Seulement voilà : la titularisation est conditionnée par la promesse d’effectuer au moins cinq années au service de l’État et, ayant soufflé sa 66e bougie en janvier, elle ne sera pas en situation de tenir sa promesse avant d’avoir atteint 70 ans, âge limite au-delà duquel la retraite est imposée. Résultat : le ministère du Travail lui indique, par un courriel du 24 janvier 2024, qu’il est décidé de ne point la nommer inspectrice.
C’est mal connaître madame V., qui connaît ses droits et un bon avocat, qui, lui, connaît le principe de non-discrimination. Car enfin, n’est-ce pas en raison de son âge qu’un tel sort lui est réservé ? Et l’âge n’est-il pas un critère de sélection prohibé par la loi ? D’autant plus que, privée de cette perspective, madame V. se trouve dans de beaux draps : éligible ni aux allocations-chômage, ni au RSA…
Tout juste pourra-t-elle bénéficier du minimum vieillesse. Merci, Macron ! Il est vrai que, historiquement, la fonction publique a beaucoup rechigné à intégrer des seniors dans ses rangs. Car, l’organisation des concours et la formation des agents coûtent cher, alors, vous comprenez, autant les prendre plus jeunes, ils serviront plus longtemps…
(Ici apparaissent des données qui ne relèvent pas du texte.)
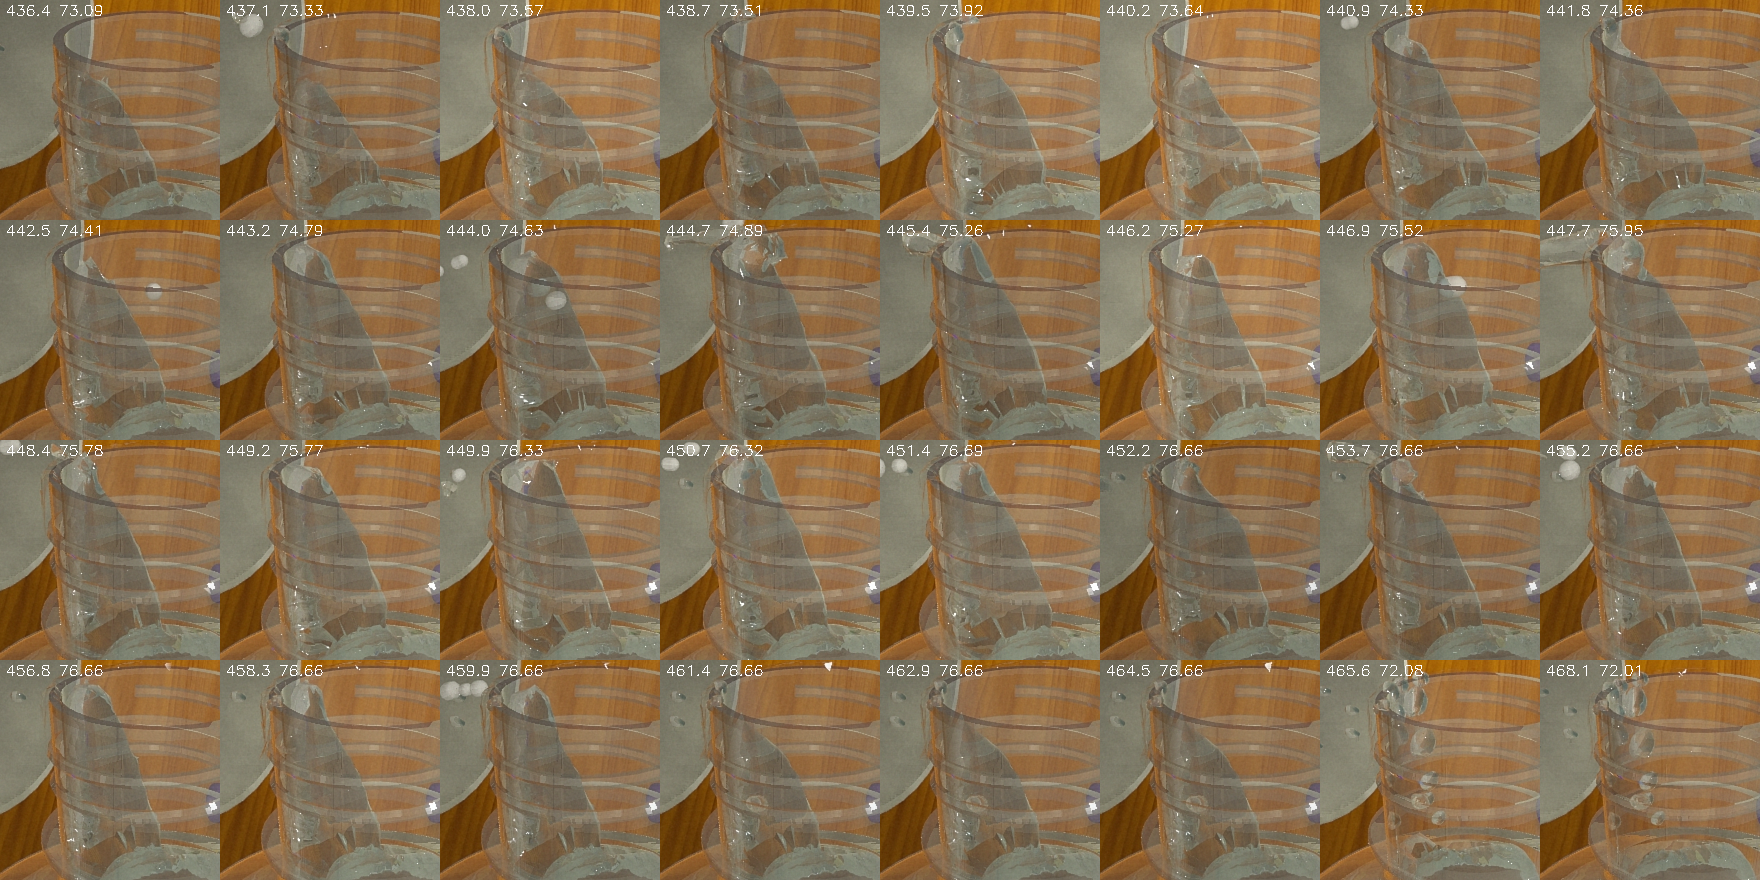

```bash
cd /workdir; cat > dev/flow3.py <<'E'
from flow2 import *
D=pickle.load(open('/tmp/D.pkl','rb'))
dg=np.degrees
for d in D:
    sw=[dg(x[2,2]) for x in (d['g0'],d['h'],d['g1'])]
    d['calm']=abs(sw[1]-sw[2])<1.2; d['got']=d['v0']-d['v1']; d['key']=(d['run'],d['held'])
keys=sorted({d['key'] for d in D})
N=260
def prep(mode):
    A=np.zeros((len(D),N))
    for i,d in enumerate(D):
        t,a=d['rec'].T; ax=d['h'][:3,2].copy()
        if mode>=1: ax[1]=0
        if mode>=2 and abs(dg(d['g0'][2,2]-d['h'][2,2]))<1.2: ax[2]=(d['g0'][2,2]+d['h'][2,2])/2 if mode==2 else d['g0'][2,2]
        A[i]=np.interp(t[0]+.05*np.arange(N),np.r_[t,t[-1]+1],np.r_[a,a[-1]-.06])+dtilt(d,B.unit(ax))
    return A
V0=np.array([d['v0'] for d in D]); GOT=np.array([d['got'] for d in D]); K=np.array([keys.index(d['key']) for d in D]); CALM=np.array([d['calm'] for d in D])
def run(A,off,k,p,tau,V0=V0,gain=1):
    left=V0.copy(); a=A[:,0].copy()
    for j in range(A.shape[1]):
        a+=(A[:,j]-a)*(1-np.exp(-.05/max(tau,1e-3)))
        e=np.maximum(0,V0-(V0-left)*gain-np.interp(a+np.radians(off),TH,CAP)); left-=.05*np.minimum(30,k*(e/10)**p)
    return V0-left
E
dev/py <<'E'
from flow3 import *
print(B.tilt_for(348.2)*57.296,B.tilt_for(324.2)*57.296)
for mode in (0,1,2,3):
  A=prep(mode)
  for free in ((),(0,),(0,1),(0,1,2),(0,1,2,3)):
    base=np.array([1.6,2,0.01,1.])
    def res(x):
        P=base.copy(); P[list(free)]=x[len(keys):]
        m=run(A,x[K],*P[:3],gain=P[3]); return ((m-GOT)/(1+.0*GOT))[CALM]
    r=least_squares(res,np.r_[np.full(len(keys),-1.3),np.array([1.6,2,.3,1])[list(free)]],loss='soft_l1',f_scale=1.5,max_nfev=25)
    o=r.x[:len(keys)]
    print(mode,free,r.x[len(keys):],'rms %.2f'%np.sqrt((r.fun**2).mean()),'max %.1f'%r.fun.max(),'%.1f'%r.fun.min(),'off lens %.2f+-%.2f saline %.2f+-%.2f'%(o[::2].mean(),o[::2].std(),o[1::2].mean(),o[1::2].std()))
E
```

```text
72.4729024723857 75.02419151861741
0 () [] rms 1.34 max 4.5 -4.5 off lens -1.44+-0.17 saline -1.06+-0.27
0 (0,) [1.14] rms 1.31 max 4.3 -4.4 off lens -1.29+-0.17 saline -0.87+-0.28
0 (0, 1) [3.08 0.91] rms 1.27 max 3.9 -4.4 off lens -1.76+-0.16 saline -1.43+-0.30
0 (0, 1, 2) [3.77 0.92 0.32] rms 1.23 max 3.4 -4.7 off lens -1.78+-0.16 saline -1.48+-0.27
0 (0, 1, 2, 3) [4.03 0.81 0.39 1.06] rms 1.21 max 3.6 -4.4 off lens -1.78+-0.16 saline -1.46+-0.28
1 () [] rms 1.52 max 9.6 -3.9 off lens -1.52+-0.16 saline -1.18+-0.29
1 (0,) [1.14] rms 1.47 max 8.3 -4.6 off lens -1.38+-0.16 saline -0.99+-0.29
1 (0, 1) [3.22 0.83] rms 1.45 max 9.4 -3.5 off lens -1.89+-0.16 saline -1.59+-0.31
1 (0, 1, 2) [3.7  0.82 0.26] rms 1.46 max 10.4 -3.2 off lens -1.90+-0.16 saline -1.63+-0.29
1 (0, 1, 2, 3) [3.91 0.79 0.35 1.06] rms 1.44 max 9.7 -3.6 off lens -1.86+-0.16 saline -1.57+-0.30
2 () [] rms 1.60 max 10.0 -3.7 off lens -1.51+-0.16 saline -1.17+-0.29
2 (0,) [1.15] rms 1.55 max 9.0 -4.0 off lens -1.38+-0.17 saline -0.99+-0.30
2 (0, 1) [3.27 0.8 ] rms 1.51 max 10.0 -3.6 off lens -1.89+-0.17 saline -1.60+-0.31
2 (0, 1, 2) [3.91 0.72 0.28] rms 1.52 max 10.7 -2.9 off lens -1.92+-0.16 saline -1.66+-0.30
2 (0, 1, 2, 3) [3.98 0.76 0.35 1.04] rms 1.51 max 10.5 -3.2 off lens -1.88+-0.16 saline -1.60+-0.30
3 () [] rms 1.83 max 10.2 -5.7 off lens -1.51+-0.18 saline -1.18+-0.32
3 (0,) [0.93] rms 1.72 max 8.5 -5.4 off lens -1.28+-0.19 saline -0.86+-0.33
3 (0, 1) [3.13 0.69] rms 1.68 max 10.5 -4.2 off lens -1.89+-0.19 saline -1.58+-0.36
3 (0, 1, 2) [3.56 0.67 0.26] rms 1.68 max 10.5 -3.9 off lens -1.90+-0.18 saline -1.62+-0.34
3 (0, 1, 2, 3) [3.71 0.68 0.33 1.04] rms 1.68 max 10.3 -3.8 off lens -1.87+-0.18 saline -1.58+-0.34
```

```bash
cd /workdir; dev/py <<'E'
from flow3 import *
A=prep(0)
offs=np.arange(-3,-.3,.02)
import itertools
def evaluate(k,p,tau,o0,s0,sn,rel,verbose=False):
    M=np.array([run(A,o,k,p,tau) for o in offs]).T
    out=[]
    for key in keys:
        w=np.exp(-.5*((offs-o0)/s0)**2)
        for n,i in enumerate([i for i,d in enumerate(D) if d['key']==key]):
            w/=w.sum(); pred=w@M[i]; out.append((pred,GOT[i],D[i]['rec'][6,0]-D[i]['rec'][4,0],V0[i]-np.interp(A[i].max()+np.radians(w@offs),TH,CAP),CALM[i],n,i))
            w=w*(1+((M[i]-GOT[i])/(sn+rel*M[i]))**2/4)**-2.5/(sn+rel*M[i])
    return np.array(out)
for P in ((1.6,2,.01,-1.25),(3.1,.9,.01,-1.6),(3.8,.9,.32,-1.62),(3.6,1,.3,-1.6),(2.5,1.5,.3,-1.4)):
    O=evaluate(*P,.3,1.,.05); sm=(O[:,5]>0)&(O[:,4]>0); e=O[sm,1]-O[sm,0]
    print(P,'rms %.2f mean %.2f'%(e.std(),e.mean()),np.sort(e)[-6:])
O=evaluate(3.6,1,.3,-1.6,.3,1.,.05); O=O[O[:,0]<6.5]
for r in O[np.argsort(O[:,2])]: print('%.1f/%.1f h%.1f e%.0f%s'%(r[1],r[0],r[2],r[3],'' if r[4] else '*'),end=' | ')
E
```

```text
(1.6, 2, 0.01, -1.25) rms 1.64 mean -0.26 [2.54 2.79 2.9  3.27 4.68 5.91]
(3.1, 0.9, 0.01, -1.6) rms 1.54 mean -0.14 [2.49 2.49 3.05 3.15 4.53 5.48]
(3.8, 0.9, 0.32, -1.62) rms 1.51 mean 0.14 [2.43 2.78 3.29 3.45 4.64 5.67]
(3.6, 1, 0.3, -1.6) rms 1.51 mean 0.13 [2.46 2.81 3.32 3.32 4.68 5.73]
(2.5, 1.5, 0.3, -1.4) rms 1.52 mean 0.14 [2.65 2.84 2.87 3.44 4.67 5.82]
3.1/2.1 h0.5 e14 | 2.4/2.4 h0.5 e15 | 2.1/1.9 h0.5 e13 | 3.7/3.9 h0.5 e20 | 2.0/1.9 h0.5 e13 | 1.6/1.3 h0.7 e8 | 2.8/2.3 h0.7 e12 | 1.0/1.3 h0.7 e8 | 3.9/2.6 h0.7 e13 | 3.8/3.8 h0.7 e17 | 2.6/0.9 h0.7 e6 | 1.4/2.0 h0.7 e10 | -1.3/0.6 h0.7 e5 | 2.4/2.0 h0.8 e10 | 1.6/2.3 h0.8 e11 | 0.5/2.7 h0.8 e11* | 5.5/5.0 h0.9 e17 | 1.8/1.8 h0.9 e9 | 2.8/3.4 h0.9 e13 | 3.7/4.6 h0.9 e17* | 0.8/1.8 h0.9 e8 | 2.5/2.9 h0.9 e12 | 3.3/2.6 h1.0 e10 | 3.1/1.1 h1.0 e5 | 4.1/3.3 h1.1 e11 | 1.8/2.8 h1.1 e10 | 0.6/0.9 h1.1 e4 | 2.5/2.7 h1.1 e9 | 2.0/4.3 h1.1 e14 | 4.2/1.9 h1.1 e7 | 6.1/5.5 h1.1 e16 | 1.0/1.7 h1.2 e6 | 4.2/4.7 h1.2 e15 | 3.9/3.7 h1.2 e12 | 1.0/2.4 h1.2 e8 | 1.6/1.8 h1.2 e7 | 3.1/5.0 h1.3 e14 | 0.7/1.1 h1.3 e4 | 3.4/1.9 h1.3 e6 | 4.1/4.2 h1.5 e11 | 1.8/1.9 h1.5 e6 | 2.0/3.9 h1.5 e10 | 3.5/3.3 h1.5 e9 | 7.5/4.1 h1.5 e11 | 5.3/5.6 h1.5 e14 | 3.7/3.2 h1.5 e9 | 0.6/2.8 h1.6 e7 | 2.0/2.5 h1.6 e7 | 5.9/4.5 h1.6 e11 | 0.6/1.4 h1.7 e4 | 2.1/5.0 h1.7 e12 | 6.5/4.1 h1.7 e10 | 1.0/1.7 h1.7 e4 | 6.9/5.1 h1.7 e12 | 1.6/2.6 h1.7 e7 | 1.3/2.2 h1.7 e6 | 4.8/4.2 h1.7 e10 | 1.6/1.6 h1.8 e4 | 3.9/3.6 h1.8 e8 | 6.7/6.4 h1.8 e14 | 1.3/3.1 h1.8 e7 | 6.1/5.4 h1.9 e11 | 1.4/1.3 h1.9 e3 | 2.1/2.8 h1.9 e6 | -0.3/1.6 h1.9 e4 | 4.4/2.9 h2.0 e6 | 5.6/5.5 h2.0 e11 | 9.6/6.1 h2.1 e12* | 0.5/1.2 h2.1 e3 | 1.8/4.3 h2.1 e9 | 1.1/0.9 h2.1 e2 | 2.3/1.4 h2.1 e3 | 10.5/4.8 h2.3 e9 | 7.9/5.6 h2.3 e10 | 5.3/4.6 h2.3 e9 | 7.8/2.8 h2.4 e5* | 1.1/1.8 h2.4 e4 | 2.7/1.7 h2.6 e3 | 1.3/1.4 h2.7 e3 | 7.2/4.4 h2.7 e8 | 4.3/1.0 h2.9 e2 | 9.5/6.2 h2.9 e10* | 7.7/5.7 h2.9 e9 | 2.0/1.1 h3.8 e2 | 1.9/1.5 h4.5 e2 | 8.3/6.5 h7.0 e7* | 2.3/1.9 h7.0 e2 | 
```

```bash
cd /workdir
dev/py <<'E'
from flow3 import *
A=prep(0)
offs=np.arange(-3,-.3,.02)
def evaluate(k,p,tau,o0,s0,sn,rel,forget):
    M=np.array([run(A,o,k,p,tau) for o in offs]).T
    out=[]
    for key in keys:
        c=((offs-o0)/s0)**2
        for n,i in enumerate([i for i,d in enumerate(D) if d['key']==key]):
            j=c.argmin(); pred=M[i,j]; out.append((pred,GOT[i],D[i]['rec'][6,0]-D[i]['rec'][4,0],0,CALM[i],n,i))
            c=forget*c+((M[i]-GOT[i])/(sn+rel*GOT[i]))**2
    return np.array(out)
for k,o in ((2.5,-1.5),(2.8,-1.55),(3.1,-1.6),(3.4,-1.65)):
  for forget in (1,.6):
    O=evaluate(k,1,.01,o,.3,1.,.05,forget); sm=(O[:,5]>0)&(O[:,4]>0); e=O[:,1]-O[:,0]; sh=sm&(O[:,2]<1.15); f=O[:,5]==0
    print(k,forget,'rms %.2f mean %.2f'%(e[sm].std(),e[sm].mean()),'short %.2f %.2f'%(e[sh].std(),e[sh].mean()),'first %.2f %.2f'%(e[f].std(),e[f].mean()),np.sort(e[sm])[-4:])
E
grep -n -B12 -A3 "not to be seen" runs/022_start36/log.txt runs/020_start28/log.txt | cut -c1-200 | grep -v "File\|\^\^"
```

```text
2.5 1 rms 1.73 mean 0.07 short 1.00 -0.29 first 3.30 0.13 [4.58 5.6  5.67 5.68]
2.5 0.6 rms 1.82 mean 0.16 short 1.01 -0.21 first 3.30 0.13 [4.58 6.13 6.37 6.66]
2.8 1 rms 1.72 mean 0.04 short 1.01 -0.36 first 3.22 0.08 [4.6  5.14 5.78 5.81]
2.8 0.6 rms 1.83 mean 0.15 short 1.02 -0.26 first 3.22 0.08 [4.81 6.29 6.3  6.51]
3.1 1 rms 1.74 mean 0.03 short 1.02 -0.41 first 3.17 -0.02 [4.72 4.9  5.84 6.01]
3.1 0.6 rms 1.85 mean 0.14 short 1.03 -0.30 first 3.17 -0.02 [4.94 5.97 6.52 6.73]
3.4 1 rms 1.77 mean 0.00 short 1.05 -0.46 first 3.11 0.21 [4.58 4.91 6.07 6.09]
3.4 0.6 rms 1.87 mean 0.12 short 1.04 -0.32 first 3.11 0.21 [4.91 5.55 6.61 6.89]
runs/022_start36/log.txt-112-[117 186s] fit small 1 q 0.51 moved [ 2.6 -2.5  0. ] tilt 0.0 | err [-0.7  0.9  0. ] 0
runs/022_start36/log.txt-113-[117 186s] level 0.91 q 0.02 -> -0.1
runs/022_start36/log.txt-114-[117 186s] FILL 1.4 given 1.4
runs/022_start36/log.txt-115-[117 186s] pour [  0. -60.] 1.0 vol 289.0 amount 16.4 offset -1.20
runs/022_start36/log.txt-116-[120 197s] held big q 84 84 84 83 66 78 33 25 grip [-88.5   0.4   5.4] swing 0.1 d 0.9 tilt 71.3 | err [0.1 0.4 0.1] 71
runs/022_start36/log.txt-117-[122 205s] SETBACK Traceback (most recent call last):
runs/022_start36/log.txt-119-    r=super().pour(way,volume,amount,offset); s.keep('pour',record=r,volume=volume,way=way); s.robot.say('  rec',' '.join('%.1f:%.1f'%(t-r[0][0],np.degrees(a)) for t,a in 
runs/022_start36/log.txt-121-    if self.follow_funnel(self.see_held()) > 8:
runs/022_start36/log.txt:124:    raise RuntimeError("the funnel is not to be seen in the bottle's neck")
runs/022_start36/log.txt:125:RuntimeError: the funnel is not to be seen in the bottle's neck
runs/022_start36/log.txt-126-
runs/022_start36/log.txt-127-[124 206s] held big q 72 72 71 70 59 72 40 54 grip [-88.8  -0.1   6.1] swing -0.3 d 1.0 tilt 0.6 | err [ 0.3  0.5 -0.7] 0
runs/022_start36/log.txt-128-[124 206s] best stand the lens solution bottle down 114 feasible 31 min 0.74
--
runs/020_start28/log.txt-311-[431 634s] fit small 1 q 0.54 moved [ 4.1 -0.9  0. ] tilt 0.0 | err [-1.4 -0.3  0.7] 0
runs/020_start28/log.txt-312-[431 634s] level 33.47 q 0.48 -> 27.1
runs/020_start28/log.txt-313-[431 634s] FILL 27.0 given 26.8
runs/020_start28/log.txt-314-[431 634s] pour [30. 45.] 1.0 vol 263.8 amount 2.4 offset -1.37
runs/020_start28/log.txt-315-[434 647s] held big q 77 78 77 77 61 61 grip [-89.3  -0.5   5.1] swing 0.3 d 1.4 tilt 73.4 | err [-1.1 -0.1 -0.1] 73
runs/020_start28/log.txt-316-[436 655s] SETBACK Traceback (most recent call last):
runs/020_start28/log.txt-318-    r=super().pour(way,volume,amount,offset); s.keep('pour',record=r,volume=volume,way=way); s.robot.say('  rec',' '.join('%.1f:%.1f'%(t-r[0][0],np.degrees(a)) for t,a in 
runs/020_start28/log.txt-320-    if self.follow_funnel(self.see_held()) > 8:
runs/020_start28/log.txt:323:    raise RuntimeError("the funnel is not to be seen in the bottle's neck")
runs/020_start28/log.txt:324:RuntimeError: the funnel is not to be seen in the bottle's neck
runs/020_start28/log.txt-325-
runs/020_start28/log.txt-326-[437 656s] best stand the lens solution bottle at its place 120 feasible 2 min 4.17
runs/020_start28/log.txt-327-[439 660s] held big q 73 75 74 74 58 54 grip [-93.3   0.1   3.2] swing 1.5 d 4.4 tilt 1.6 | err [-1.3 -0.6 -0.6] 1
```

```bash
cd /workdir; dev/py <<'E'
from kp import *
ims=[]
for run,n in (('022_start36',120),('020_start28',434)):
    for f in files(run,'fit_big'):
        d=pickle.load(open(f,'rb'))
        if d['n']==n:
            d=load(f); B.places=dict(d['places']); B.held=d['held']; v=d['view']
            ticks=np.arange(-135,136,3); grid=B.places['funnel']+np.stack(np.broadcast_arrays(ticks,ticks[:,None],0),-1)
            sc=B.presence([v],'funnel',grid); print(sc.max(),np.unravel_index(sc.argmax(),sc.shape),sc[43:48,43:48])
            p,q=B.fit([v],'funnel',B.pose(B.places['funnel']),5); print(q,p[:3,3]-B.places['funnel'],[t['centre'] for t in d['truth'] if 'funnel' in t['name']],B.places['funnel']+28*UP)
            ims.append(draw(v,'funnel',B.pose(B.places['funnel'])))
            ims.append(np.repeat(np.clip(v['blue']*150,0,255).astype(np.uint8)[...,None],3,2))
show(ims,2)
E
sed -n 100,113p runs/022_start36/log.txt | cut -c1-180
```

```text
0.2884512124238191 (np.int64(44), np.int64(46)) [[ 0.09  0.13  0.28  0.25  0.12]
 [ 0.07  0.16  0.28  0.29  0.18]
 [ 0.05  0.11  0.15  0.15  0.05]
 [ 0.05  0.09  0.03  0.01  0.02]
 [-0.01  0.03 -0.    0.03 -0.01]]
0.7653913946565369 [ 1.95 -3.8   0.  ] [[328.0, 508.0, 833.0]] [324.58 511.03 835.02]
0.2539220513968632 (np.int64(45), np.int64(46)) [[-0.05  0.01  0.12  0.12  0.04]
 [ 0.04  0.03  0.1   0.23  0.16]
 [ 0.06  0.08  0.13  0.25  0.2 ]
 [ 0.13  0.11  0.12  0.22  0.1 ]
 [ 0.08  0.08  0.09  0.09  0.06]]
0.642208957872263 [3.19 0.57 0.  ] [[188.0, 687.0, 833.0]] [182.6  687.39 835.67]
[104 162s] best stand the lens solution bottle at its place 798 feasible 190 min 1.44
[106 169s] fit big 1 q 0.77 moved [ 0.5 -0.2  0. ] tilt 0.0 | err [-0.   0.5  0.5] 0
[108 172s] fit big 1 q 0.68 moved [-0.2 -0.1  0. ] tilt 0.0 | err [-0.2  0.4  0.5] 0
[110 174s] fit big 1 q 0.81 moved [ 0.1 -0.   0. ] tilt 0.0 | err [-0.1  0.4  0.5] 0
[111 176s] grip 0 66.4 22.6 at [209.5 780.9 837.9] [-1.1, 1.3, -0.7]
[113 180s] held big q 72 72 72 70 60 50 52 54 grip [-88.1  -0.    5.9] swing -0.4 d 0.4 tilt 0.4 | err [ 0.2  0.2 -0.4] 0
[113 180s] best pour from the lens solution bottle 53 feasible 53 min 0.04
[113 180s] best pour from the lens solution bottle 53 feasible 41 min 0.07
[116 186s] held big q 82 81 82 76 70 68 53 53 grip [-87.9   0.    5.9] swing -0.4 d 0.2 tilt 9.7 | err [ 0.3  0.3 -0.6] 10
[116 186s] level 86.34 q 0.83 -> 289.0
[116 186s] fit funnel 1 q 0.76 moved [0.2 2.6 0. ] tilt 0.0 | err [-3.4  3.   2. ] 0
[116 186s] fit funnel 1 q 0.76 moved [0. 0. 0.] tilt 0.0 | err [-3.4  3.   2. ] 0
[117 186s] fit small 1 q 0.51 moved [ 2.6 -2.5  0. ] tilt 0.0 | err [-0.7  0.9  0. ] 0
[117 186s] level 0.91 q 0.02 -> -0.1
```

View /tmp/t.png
Depuis une ordonnance de 2005, les conditions d’âge pour le recrutement des fonctionnaires ont pourtant été supprimées. Enfin, pas toutes : restaient encore certaines limites maximales, comme pour les gendarmes ou les pompiers, justifiées par des aptitudes physiques rendues nécessaires par les fonctions à occuper. Mais, malgré cette suppression formelle, des pratiques illicites ont longtemps perduré – au CNRS, par exemple, lequel s’est fait condamner pour discrimination à raison de l’âge par un arrêt retentissant du Conseil d’État en juillet 2010.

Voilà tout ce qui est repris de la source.